Monte Paschoal Dedicato Merlot: Sem dúvida, a Merlot é a rainha do Brasil, a uva que se adptou magicamente no terroir brasileiro, tem gerado pelas mãos de habilidosos enólogos, vinhos fantásticos. O Dedicato, da safra de 2013, com apenas 12,5% de álcool é a prova de que é possível produzir vinhos menos alcoólicos, mas de bom corpo e textura. O vinho é amadeirado, floral e com aromas de especiarias e chocolate. Na boca é macio e com boa acidez pra harmonizer tranquilamente com pratos de carne vermelha.

Casa Venturini Reserva Tannat:  Belo exemplar da casta Tannat, famosa no Uruguai. Vinho saboroso com boa concentração de frutas negras e pimenta. Na boca é tânico, porém sedoso. Está por R$40 na Bebidas do Sul.

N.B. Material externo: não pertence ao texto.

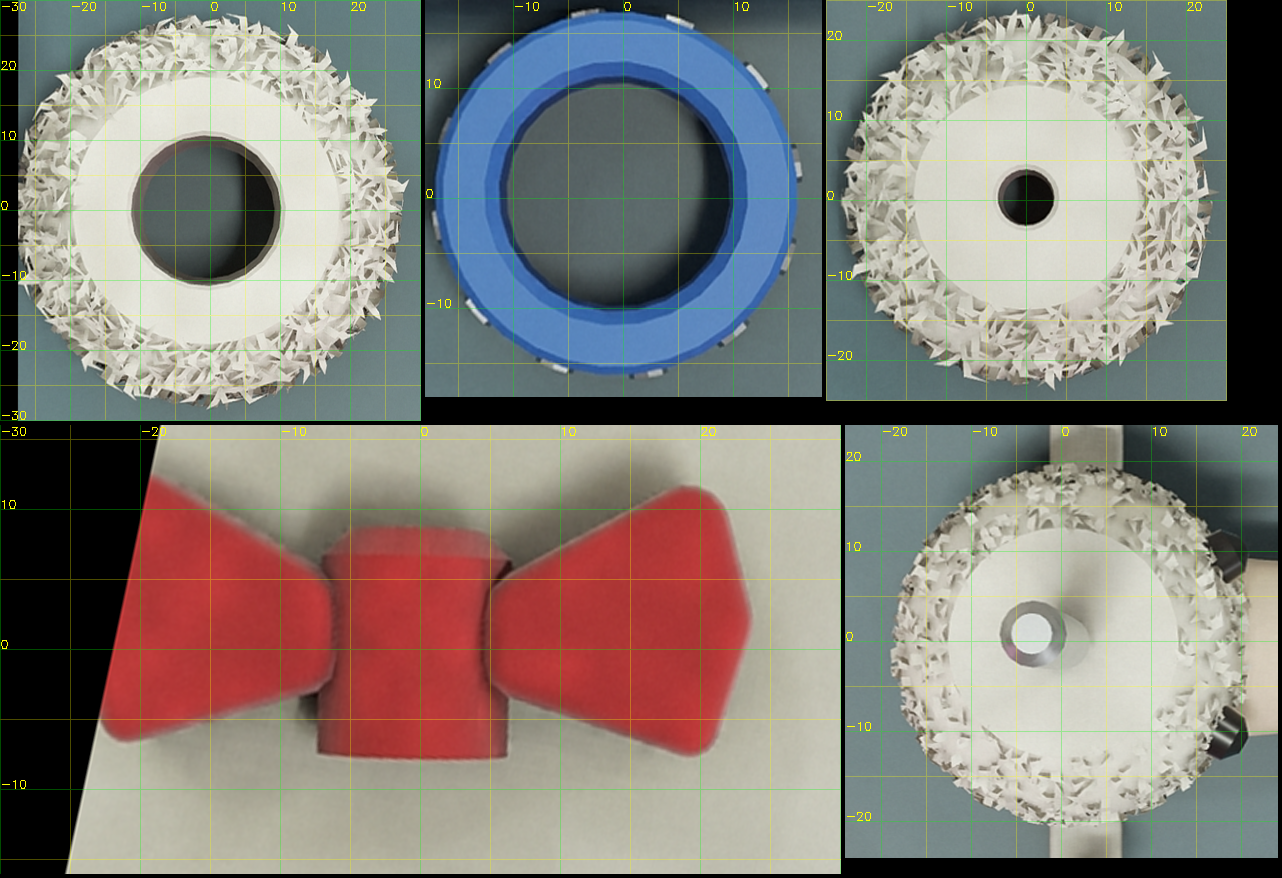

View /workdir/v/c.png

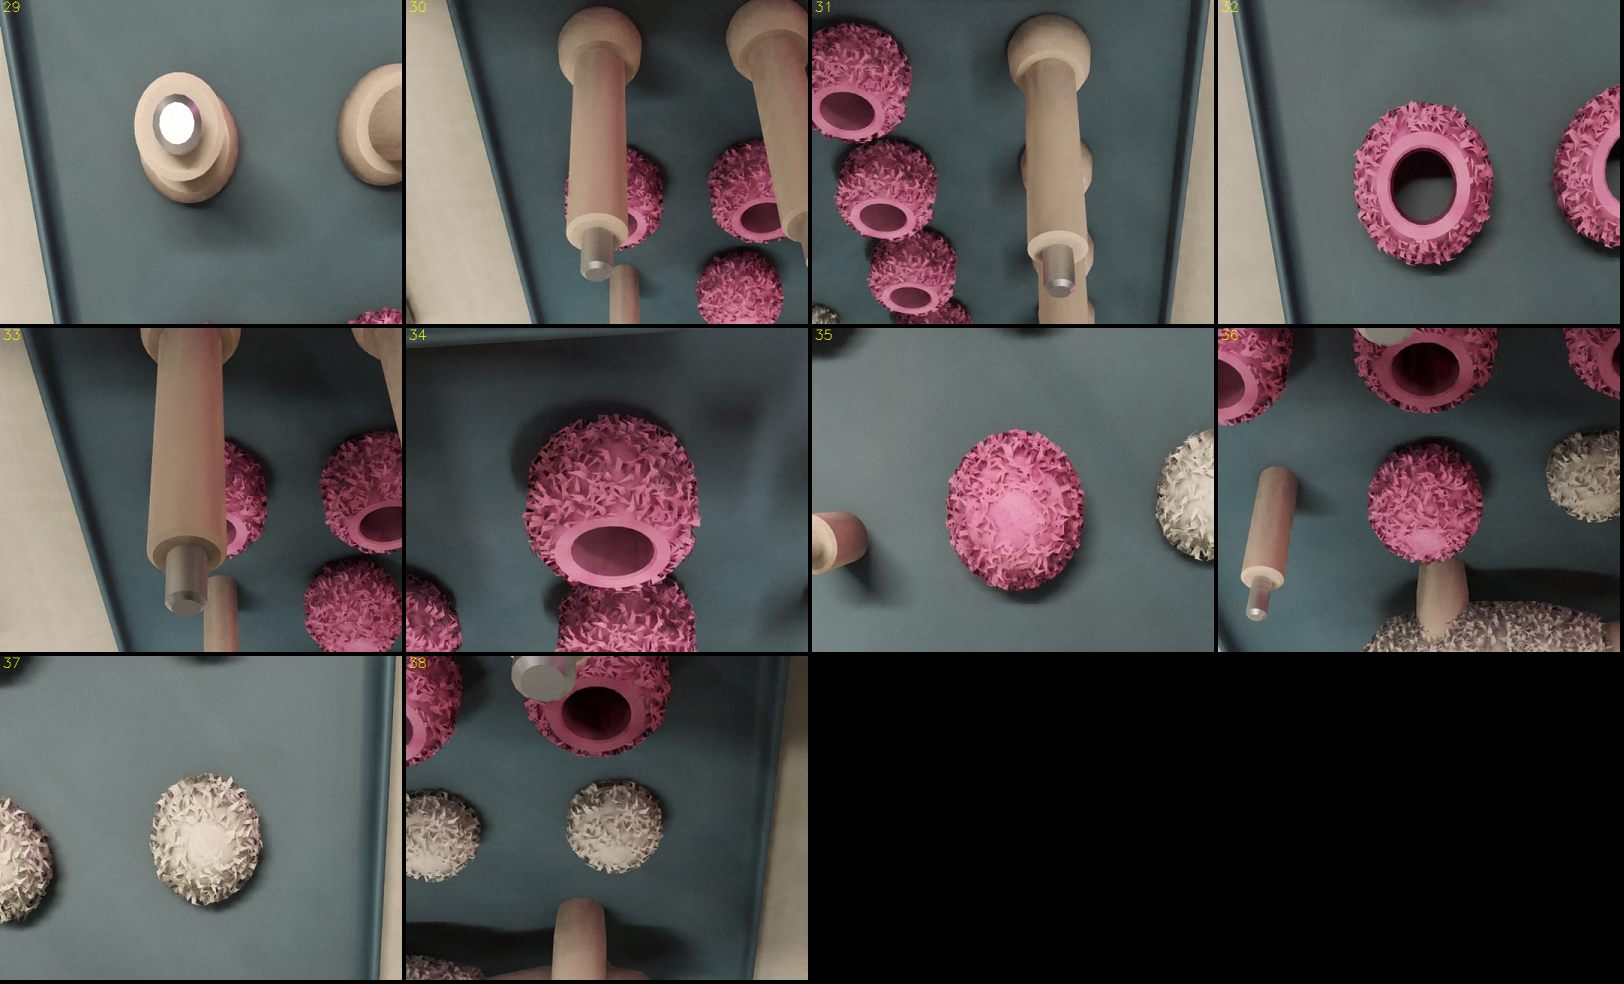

Cainelli Marselan: Grande vinho para grandes momentos. A Marselan é uma uva francesa capaz de produzir vinhos bem aromáticos, como no caso do Cainelli. Aromas de frutas vermelhas, ervas aromaticas e um toque muito fresco de hortelã. Meio difícil de encontrar, mas vale a pena para uma ocasião especial.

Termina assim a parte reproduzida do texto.